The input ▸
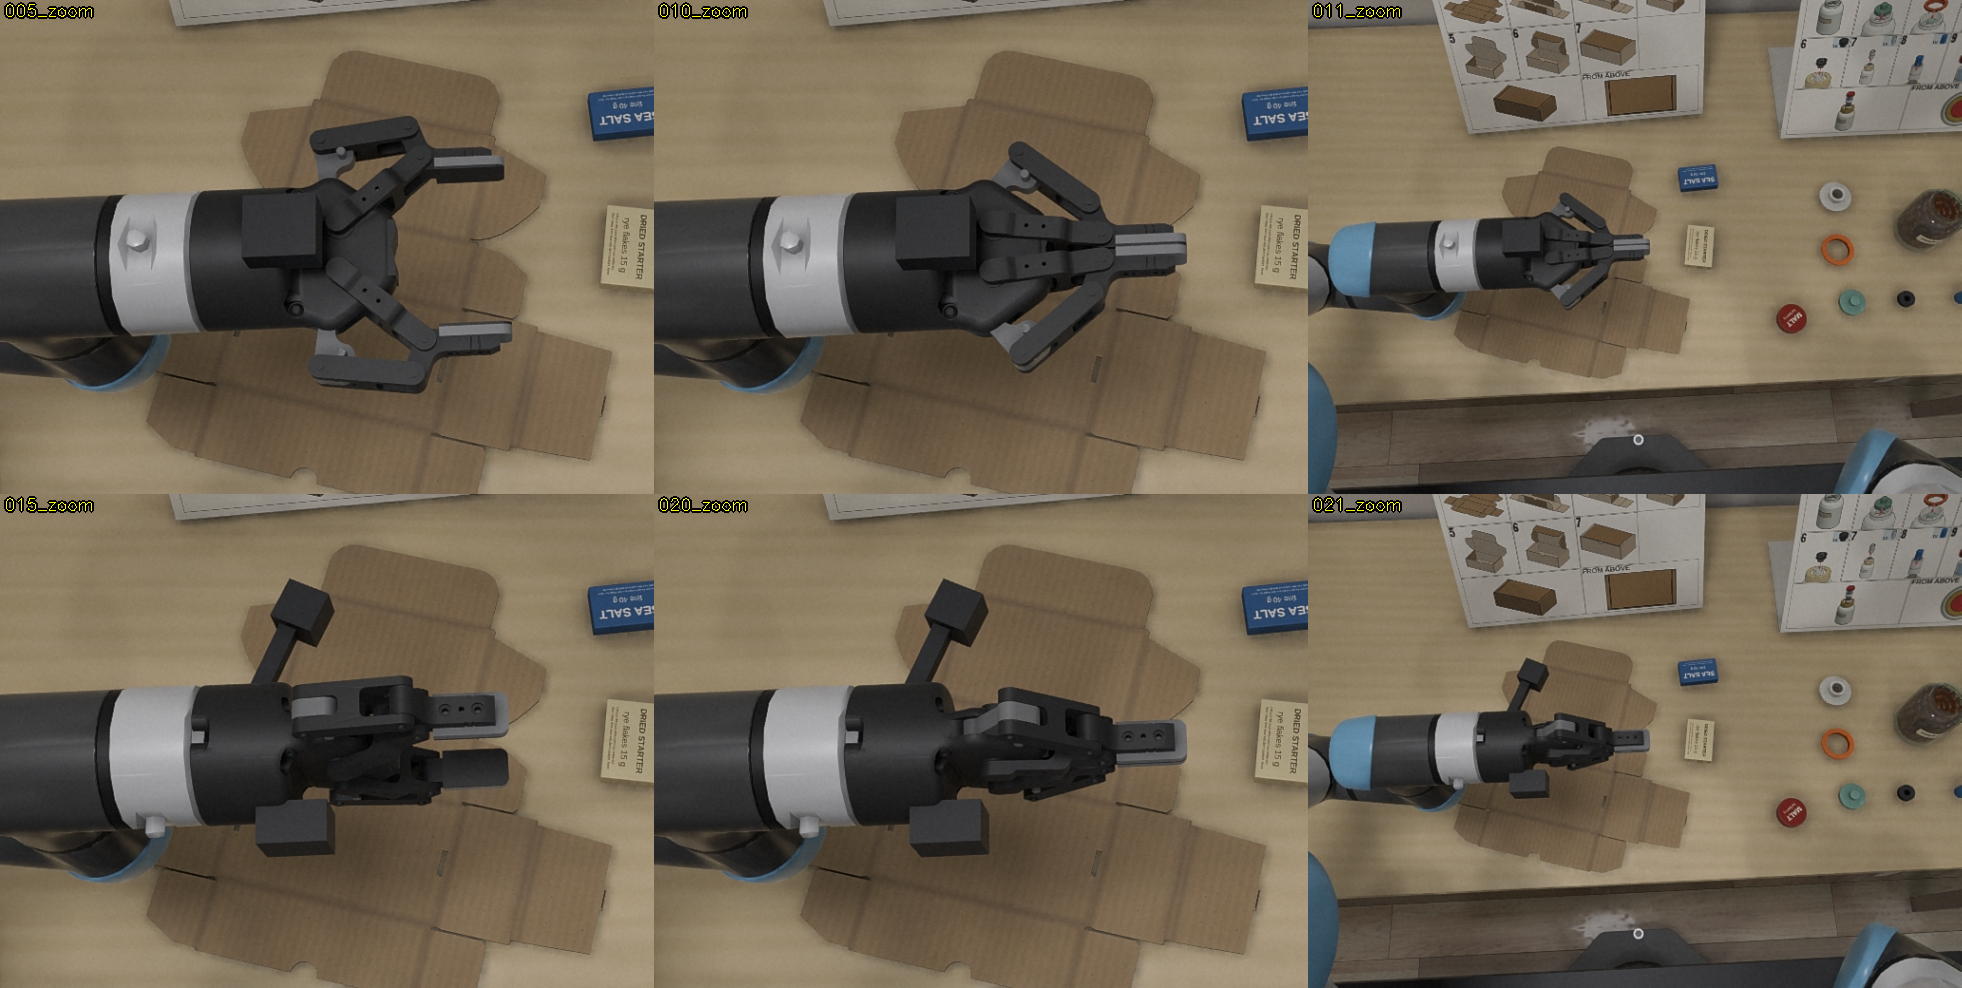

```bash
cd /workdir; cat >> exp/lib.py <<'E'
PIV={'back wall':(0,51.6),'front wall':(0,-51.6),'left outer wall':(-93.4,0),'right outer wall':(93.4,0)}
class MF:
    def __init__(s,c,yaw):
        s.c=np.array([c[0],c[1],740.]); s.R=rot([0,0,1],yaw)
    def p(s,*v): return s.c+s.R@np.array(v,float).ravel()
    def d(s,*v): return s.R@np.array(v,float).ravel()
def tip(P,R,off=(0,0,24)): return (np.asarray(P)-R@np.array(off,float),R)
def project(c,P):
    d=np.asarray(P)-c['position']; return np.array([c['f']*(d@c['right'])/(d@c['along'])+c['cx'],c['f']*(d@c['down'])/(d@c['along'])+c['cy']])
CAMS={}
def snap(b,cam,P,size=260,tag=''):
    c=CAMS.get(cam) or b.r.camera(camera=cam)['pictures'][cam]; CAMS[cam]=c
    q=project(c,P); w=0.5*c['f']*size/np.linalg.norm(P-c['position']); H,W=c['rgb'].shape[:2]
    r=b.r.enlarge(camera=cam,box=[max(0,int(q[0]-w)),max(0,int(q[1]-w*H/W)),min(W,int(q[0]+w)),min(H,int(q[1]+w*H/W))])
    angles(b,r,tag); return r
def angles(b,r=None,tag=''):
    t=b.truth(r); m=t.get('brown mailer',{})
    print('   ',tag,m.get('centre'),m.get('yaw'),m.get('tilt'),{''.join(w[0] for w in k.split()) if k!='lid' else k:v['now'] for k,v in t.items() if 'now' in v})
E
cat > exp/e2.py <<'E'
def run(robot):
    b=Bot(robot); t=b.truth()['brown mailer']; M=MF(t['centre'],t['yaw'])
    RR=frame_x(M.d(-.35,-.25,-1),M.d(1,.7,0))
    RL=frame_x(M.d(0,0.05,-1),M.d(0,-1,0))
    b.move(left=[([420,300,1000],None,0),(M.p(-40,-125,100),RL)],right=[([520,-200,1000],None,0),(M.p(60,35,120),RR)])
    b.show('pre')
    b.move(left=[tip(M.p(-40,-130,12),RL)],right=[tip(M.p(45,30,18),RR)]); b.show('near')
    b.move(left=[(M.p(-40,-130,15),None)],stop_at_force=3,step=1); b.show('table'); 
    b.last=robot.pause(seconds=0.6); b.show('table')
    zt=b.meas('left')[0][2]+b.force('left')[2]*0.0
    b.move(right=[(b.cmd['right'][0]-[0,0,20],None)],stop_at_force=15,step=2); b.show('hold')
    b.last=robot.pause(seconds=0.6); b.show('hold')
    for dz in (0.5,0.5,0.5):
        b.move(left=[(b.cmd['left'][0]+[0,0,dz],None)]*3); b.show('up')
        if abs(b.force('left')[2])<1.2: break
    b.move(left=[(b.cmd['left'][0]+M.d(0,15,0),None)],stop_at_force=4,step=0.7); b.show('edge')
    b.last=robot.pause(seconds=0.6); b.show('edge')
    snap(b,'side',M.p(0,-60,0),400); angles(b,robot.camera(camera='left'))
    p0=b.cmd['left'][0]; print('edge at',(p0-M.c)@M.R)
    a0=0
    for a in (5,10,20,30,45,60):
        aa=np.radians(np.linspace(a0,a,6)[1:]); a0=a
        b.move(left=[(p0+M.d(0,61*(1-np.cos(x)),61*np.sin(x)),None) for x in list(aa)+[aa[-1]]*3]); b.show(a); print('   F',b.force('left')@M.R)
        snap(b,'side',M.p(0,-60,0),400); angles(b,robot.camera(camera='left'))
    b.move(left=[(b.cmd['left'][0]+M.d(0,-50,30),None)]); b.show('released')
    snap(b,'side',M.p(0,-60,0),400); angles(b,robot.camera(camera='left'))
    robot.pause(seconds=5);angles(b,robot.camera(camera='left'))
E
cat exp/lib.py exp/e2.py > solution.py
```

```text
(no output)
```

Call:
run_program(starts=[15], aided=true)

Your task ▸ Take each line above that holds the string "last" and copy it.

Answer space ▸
    b.last=robot.pause(seconds=0.6); b.show('table')
    b.last=robot.pause(seconds=0.6); b.show('hold')
    b.last=robot.pause(seconds=0.6); b.show('edge')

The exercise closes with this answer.